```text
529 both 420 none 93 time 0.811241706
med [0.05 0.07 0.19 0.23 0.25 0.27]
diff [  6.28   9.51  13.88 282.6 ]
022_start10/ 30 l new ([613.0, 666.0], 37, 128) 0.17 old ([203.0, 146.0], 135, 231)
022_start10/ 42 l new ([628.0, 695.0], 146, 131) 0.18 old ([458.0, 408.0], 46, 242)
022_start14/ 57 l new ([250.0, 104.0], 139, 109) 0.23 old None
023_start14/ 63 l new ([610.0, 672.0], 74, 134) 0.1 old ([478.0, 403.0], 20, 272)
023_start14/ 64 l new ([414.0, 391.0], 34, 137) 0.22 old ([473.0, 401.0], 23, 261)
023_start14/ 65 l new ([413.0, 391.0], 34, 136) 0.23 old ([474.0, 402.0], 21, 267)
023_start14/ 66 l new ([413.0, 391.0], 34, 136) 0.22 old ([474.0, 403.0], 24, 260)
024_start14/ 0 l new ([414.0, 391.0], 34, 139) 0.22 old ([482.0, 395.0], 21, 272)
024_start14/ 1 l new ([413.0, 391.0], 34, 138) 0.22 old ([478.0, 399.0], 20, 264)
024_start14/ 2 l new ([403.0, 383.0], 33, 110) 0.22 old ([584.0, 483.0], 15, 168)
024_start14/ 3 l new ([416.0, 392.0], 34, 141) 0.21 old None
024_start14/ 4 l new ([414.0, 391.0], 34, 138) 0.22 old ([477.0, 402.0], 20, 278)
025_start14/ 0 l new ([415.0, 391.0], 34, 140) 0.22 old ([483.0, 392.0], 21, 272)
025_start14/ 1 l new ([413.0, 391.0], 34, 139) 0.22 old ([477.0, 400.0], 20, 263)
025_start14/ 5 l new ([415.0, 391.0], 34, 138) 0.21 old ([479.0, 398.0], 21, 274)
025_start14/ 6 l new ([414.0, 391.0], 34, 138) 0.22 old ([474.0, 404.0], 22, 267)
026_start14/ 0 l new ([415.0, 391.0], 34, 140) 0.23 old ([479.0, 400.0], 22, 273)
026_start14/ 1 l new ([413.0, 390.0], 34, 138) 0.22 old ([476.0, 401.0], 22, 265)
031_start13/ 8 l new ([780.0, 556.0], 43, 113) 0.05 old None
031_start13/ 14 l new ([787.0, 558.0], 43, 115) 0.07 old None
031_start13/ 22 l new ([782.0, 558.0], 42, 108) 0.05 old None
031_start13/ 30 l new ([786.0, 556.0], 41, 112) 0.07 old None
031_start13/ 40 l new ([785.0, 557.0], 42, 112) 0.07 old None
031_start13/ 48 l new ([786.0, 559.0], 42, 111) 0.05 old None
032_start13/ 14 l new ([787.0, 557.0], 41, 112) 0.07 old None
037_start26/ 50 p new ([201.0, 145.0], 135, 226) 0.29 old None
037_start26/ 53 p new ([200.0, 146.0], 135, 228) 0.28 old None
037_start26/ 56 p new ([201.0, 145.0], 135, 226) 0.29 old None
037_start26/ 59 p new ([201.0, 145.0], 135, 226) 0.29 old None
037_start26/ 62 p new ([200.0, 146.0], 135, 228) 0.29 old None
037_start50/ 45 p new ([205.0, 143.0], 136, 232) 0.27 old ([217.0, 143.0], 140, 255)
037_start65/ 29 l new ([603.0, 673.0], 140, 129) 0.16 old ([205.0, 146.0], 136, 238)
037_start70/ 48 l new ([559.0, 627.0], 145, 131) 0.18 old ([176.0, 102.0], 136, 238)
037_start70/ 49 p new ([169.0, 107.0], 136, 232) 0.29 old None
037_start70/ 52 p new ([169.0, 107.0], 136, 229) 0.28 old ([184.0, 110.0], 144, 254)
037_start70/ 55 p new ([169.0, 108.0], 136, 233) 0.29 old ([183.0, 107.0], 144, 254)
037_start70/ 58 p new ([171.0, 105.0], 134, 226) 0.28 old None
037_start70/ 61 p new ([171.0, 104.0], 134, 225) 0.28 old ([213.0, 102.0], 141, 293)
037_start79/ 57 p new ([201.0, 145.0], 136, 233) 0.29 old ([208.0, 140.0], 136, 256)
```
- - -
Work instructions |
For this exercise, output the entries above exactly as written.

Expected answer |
```text
529 both 420 none 93 time 0.811241706
med [0.05 0.07 0.19 0.23 0.25 0.27]
diff [  6.28   9.51  13.88 282.6 ]
022_start10/ 30 l new ([613.0, 666.0], 37, 128) 0.17 old ([203.0, 146.0], 135, 231)
022_start10/ 42 l new ([628.0, 695.0], 146, 131) 0.18 old ([458.0, 408.0], 46, 242)
022_start14/ 57 l new ([250.0, 104.0], 139, 109) 0.23 old None
023_start14/ 63 l new ([610.0, 672.0], 74, 134) 0.1 old ([478.0, 403.0], 20, 272)
023_start14/ 64 l new ([414.0, 391.0], 34, 137) 0.22 old ([473.0, 401.0], 23, 261)
023_start14/ 65 l new ([413.0, 391.0], 34, 136) 0.23 old ([474.0, 402.0], 21, 267)
023_start14/ 66 l new ([413.0, 391.0], 34, 136) 0.22 old ([474.0, 403.0], 24, 260)
024_start14/ 0 l new ([414.0, 391.0], 34, 139) 0.22 old ([482.0, 395.0], 21, 272)
024_start14/ 1 l new ([413.0, 391.0], 34, 138) 0.22 old ([478.0, 399.0], 20, 264)
024_start14/ 2 l new ([403.0, 383.0], 33, 110) 0.22 old ([584.0, 483.0], 15, 168)
024_start14/ 3 l new ([416.0, 392.0], 34, 141) 0.21 old None
024_start14/ 4 l new ([414.0, 391.0], 34, 138) 0.22 old ([477.0, 402.0], 20, 278)
025_start14/ 0 l new ([415.0, 391.0], 34, 140) 0.22 old ([483.0, 392.0], 21, 272)
025_start14/ 1 l new ([413.0, 391.0], 34, 139) 0.22 old ([477.0, 400.0], 20, 263)
025_start14/ 5 l new ([415.0, 391.0], 34, 138) 0.21 old ([479.0, 398.0], 21, 274)
025_start14/ 6 l new ([414.0, 391.0], 34, 138) 0.22 old ([474.0, 404.0], 22, 267)
026_start14/ 0 l new ([415.0, 391.0], 34, 140) 0.23 old ([479.0, 400.0], 22, 273)
026_start14/ 1 l new ([413.0, 390.0], 34, 138) 0.22 old ([476.0, 401.0], 22, 265)
031_start13/ 8 l new ([780.0, 556.0], 43, 113) 0.05 old None
031_start13/ 14 l new ([787.0, 558.0], 43, 115) 0.07 old None
031_start13/ 22 l new ([782.0, 558.0], 42, 108) 0.05 old None
031_start13/ 30 l new ([786.0, 556.0], 41, 112) 0.07 old None
031_start13/ 40 l new ([785.0, 557.0], 42, 112) 0.07 old None
031_start13/ 48 l new ([786.0, 559.0], 42, 111) 0.05 old None
032_start13/ 14 l new ([787.0, 557.0], 41, 112) 0.07 old None
037_start26/ 50 p new ([201.0, 145.0], 135, 226) 0.29 old None
037_start26/ 53 p new ([200.0, 146.0], 135, 228) 0.28 old None
037_start26/ 56 p new ([201.0, 145.0], 135, 226) 0.29 old None
037_start26/ 59 p new ([201.0, 145.0], 135, 226) 0.29 old None
037_start26/ 62 p new ([200.0, 146.0], 135, 228) 0.29 old None
037_start50/ 45 p new ([205.0, 143.0], 136, 232) 0.27 old ([217.0, 143.0], 140, 255)
037_start65/ 29 l new ([603.0, 673.0], 140, 129) 0.16 old ([205.0, 146.0], 136, 238)
037_start70/ 48 l new ([559.0, 627.0], 145, 131) 0.18 old ([176.0, 102.0], 136, 238)
037_start70/ 49 p new ([169.0, 107.0], 136, 232) 0.29 old None
037_start70/ 52 p new ([169.0, 107.0], 136, 229) 0.28 old ([184.0, 110.0], 144, 254)
037_start70/ 55 p new ([169.0, 108.0], 136, 233) 0.29 old ([183.0, 107.0], 144, 254)
037_start70/ 58 p new ([171.0, 105.0], 134, 226) 0.28 old None
037_start70/ 61 p new ([171.0, 104.0], 134, 225) 0.28 old ([213.0, 102.0], 141, 293)
037_start79/ 57 p new ([201.0, 145.0], 136, 233) 0.29 old ([208.0, 140.0], 136, 256)
```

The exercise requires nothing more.